In the immediacy of that phone call Molly had thought that between them there could no longer be even a bond of friendship so much she felt humiliated and so angry she was at him for having forced her to open her heart. Little consolation had been the fact that she had managed to turn the tables and forced him to say the words 'I love you' first.

Molly had spent the next two hours curled up on her sofa thinking over and over about that absurd conversation and crying. Then came the call from Mrs Hudson asking her to go and pick her up at the emergency room where they had taken her for a check-up after the explosion in Baker Street that morning.

At the mere hearing of the word 'explosion' Molly's heart had risen in her throat and she had rushed to the hospital. Luckily the poor woman was not injured but she was given quite a scare. What had happened after her arrival in the ER had been a whirlwind of events that left her emotionally and physically exhausted.

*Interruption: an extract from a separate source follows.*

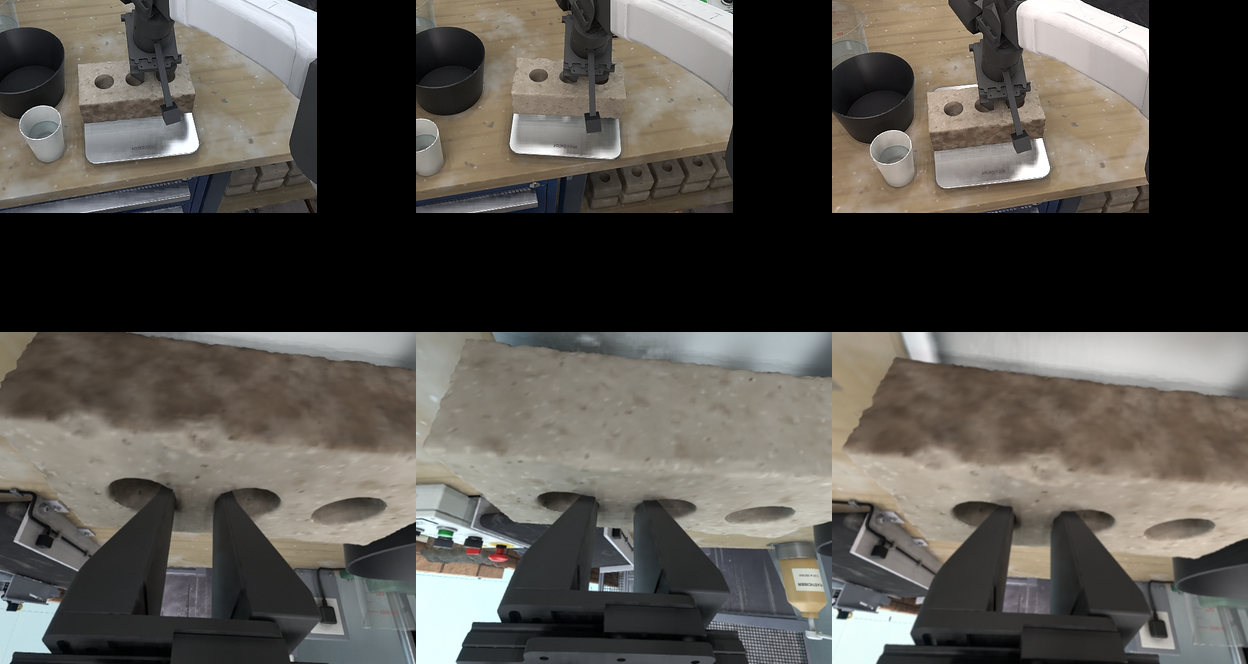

Donovan and Anderson arrived almost simultaneously at Anthea, Mycroft's P.A., and himself. Molly had never seen him so tried and upset, although he had not lost the ability to give orders at all as within ten minutes, they were all gathered in the room of one of the doctors on duty.

He briefly recounted the existence of a sister who from an early age had shown signs of extraordinary intelligence, far superior to his own and to Sherlock's. But it was unfortunately accompanied by psychotic and violent episodes, so much so as to require her internment in a structure of maximus safety both for herself but above all for others.

Sighing and looking down several times, Mycroft admitted he had picked up the baton from his uncle Rudy, at his death, in the management of Eurus, whose existence at one point had been hidden from the entire family. His parents had been told she had died in the fire, caused by herself, which had destroyed the structure in which she had been relegate. When that had happened, Sherlock had no memory of her already.

No wonder he had erased her from his mind after what Eurus had done to Sherlock as a child. Something that wasn't up to him to tell but that had, over the years, made Sherlock the current man everyone knew.

Mycroft added that Eurus had later been transferred to a government high-safety prison on an island, with the certainty that from there she would no longer be a danger to anyone. Instead, thanks to her ability to reprogram people she came into contact with, she had not only managed to get out of Sherrinford and present herself in disguise to Sherlock as Faith Smith, and John as his therapist, but also to install CCTV in Molly's kitchen.

"What?" she said stunned, "I am deeply sorry" Mycroft told her, "In that regard I need to speak to you privately Miss Hooper" but before she could say more Mrs Hudson asked with surreal calm "Where are Sherlock and John? What happened after the explosion?".

He appeared to be a man on hot coals as he replied to the old lady that the exploded grenade had also been a ploy of his sister to get all three of them to go to Sherrinford. And once there she'd put them through some sort of test which sadly had caused several deaths, as well as having pushed them against each other several times with the intent to see if one of them would go so far as to kill one of the other two.

Mycroft sighed deeply once more before telling them that after the last trial, Eurus had locked him up in her old cell and had taken Sherlock and John to the old Holmes mansion, Musgrave. Then he stated they were both fine and Lestrade was with them and that once Eurus was rendered harmless, he would take them back to London.

Mycroft looked briefly at Anthea and concluded by saying that what Eurus had perpetrated, however ill one might want to consider her, was still a crime so both Baker Street and Molly's flat had to be considered off limits for a few days, ordering Donovan and Anderson to deal with it until Lestrade returned.

He then turned to her and Mrs Hudson announcing that he had booked a hotel room for each of them and that Anthea would arrange to accompany them, "Mr Holmes, I'm not going anywhere unless you first explain to me why my flat is…" she paused to look for the right words, "…a sort of crime scene. What do I have to do with your sister?".